Deke Shaw (portrayed by Jeff Ward) is "the ultimate survivor" and a "roguish scavenger" on the space station Lighthouse in the year 2091. With a sharp mind and quick wit, he has the ability to acquire items for a price. During the final battle with the Kree Kasius, Enoch and Deke sacrifice their lives to get Phil Coulson's team back to their own time. However, Deke was sent to the present with Coulson and found by Daisy. He later realizes that he is Fitz and Simmons' grandson.
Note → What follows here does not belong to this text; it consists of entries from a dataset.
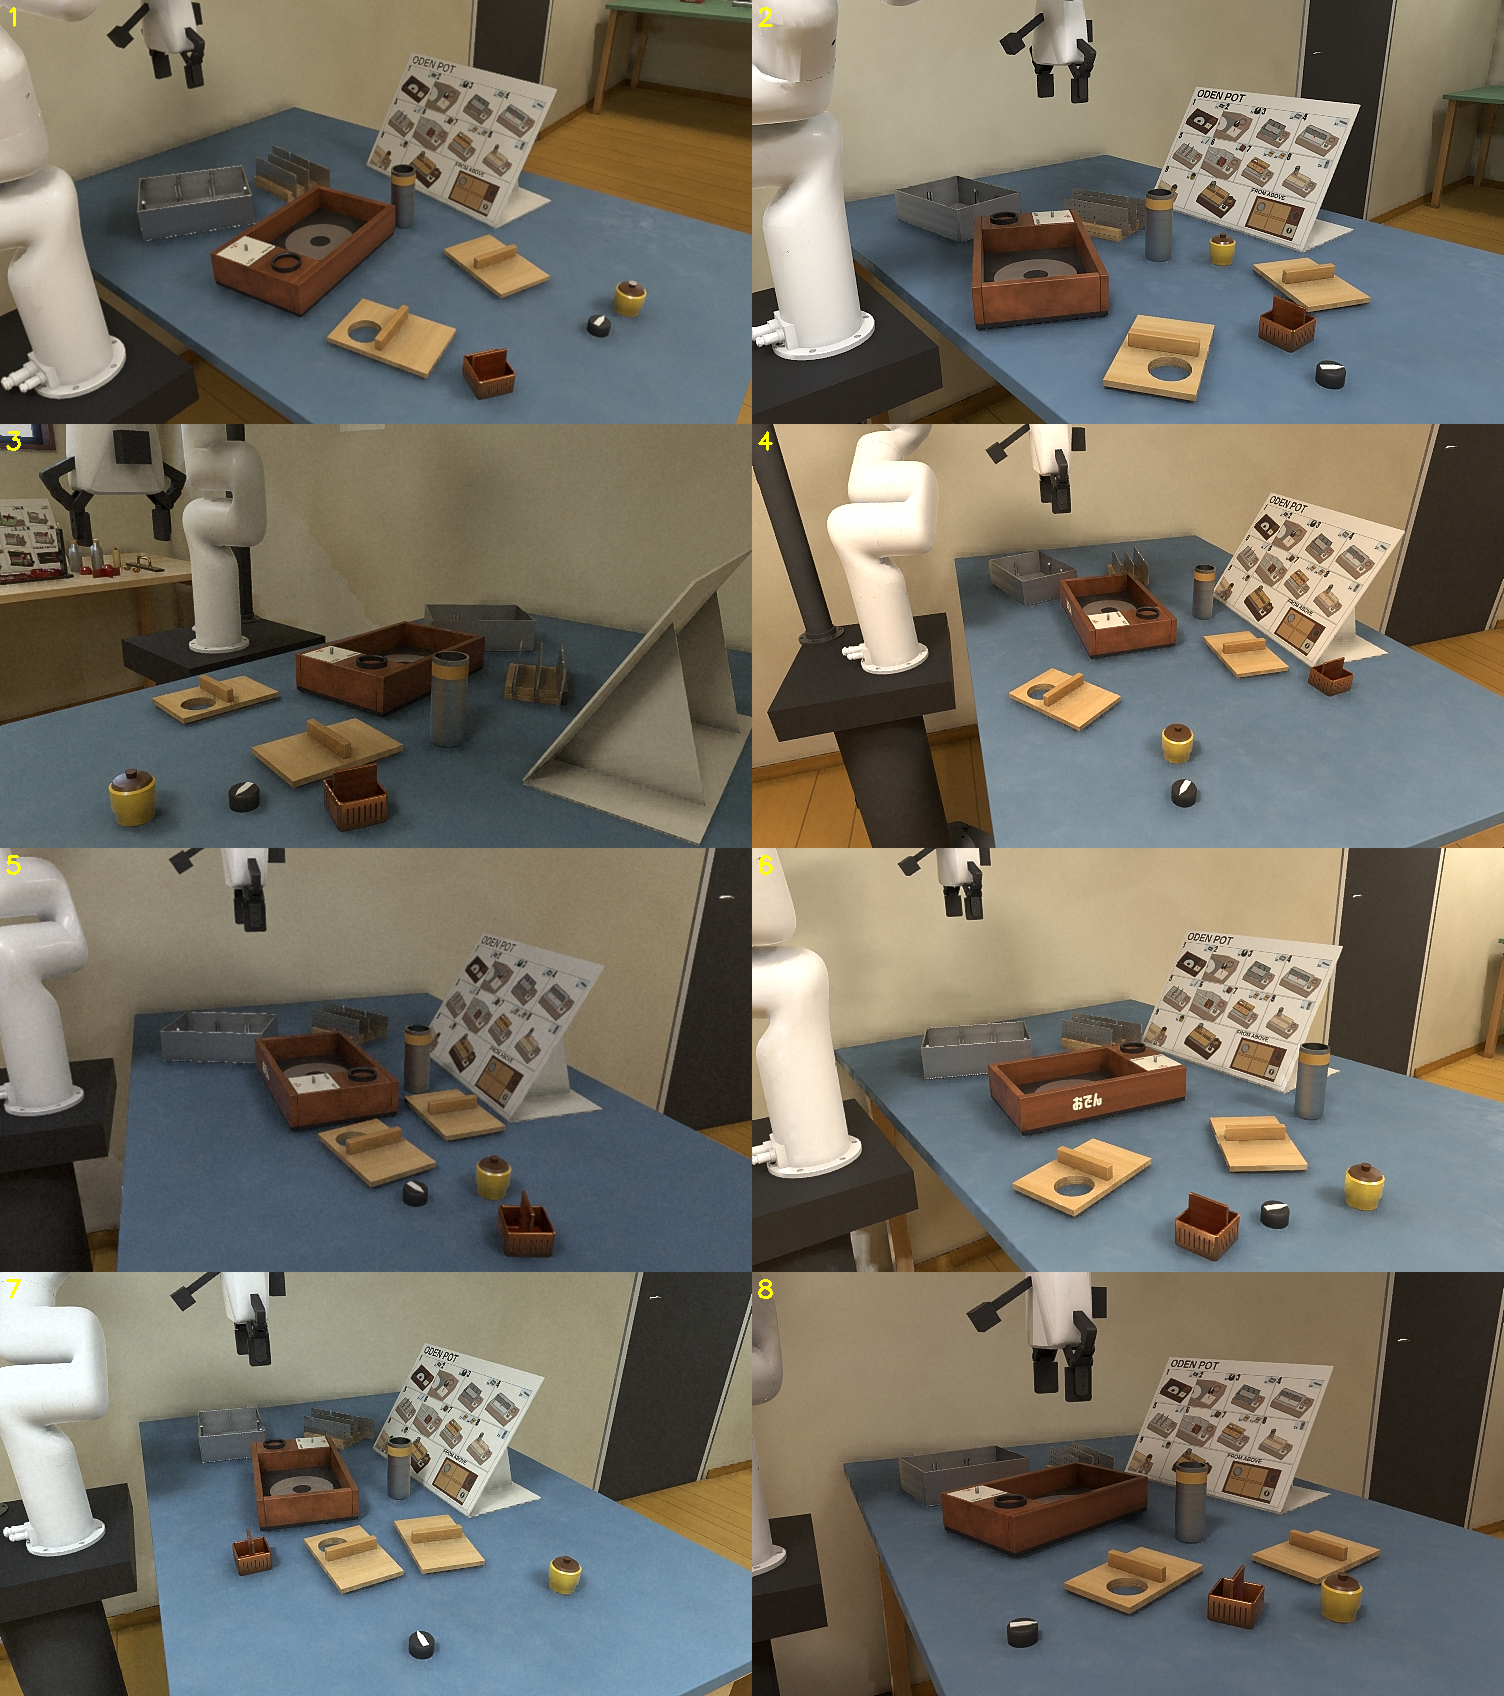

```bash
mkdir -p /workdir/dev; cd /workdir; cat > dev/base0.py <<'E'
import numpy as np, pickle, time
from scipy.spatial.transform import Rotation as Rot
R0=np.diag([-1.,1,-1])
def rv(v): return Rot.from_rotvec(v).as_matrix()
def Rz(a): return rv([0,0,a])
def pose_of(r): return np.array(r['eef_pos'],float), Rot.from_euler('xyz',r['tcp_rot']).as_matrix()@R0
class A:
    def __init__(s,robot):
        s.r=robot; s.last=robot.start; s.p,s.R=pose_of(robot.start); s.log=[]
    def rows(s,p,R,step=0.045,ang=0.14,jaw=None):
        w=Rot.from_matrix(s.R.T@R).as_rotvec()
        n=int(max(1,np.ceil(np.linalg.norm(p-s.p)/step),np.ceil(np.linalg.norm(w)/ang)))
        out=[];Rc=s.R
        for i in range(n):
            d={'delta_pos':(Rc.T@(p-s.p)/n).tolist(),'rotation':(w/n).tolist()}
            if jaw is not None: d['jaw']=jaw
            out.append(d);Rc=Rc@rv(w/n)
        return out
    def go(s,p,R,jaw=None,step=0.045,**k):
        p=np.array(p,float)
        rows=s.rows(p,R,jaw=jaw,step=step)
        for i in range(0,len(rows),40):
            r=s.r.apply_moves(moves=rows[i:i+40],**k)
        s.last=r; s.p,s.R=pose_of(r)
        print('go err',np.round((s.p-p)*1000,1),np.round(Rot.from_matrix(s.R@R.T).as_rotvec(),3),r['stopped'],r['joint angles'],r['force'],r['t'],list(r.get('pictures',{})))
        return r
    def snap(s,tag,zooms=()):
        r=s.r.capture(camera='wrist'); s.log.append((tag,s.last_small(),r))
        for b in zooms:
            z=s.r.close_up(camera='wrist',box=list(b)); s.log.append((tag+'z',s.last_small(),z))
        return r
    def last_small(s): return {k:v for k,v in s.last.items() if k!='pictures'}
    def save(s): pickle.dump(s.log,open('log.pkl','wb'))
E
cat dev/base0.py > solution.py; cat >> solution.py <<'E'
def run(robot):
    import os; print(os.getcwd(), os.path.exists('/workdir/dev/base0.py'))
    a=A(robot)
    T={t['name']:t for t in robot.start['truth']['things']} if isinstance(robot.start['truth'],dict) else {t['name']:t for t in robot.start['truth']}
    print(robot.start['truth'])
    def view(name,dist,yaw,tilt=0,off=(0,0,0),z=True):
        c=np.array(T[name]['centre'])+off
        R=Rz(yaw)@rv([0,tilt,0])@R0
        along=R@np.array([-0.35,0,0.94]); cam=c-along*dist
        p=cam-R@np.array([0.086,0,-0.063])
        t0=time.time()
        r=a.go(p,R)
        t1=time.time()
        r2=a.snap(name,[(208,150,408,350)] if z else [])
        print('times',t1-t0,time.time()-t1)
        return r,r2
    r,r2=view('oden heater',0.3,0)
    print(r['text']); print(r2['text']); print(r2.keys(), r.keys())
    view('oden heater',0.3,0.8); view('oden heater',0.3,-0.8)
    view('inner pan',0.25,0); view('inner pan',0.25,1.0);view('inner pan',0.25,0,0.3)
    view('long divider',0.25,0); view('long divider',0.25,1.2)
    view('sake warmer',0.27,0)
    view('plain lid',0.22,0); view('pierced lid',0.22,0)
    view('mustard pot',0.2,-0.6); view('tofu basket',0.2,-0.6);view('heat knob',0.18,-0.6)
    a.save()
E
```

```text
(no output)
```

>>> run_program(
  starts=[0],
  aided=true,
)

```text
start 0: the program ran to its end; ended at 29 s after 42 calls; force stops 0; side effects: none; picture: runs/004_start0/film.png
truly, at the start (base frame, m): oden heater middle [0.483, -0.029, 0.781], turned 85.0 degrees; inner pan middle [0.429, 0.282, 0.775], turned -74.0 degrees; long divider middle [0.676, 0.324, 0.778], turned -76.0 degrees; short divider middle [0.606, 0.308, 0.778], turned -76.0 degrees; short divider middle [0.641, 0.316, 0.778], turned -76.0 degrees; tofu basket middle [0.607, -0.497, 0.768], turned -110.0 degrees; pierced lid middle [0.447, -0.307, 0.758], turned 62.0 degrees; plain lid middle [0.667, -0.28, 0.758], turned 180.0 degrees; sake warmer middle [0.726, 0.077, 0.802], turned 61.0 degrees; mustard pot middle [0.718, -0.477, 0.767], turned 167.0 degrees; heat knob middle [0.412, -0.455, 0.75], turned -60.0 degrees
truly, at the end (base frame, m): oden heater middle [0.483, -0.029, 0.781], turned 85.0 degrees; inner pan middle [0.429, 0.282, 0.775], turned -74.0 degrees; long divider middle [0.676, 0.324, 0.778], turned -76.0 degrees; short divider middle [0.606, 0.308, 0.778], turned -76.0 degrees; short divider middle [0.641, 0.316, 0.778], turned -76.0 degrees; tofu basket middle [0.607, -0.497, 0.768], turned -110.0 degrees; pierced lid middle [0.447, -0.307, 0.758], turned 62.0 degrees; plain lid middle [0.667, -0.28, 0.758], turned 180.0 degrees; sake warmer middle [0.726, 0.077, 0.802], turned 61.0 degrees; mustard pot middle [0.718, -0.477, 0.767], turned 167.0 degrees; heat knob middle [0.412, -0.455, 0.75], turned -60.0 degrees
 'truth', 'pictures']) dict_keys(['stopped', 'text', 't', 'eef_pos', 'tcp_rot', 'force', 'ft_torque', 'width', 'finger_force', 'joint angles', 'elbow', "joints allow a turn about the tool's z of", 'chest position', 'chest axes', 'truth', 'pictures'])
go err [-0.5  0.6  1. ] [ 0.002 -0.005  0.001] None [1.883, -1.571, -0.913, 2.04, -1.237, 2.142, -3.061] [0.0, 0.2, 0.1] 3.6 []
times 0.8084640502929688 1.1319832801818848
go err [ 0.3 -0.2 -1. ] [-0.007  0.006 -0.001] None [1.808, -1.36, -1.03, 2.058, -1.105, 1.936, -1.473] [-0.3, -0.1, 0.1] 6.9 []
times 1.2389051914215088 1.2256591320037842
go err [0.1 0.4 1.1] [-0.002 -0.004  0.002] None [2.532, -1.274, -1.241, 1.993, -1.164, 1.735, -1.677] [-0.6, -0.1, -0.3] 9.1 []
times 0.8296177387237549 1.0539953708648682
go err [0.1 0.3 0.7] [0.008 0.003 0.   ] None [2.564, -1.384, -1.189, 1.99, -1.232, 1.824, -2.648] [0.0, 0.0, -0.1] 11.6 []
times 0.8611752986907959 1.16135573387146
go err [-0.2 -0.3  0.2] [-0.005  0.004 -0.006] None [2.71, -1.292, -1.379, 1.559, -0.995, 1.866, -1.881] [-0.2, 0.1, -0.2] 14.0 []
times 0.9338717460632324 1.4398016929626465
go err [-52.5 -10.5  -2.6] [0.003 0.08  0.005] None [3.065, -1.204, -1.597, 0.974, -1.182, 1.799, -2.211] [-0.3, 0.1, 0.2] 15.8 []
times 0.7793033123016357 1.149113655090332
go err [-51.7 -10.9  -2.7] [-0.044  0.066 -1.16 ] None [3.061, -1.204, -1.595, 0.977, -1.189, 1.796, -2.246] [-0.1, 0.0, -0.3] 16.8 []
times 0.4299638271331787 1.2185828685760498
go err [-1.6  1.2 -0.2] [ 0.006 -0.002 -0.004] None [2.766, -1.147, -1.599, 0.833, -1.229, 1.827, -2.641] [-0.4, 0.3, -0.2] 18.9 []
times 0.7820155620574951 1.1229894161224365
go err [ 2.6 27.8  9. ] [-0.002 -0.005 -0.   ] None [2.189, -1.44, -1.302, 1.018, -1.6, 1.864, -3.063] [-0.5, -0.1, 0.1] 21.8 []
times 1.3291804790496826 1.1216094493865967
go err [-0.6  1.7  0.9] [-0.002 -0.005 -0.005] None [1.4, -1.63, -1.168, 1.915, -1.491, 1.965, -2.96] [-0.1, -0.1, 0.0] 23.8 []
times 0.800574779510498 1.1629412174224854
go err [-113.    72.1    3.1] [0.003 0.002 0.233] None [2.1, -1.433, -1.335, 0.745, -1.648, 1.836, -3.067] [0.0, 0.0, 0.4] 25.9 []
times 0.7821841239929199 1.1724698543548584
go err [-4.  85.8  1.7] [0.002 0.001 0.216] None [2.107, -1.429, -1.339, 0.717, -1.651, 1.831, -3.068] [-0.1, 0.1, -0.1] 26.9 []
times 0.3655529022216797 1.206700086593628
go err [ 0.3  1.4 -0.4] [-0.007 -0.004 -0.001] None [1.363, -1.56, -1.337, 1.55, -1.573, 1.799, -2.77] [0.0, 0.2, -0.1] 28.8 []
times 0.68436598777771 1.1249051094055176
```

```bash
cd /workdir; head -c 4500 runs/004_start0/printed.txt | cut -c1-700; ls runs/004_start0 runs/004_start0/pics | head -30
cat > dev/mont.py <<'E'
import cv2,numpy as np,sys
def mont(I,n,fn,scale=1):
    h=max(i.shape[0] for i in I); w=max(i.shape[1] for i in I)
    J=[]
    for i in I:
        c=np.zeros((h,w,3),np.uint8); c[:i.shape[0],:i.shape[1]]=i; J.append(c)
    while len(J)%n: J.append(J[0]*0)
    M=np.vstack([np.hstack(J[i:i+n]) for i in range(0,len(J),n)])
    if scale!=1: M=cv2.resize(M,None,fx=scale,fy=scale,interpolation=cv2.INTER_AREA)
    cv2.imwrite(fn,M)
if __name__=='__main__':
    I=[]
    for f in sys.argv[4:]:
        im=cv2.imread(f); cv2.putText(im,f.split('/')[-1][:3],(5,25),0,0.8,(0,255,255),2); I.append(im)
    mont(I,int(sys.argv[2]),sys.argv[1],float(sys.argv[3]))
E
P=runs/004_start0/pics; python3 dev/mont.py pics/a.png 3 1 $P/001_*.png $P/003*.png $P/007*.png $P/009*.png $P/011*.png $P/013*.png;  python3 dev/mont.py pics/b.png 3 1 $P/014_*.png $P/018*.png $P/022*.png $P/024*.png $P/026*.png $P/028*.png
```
Following the battle with the gravitonium-enhanced Glenn Talbot, Deke leaves S.H.I.E.L.D.

In season six, Deke establishes a tech company by "borrowing" S.H.I.E.L.D. tech to make new innovations, such as using the Framework as a virtual reality video game. Despite this, S.H.I.E.L.D. kept tabs on him via Agent Trevor Khan, who worked undercover as his partner. Deke was targeted by Sarge's group, who mistook him for a Shrike carrier due to his strange readings before he was rescued by Mack and May. While helping the S.H.I.E.L.D. team thwart Sarge's plan to nuke Izel's shrikes, Deke fell in love with Sarge's associate Snowflake after Sarge abandoned her for the sake of his revenge.

In season seven, Deke assists the S.H.I.E.L.D. team in stopping the Chronicoms from changing history before eventually volunteering to stay behind in an alternative timeline to help them return to theirs. Despite this, he becomes the new director of S.H.I.E.L.D. while working undercover as a rock star.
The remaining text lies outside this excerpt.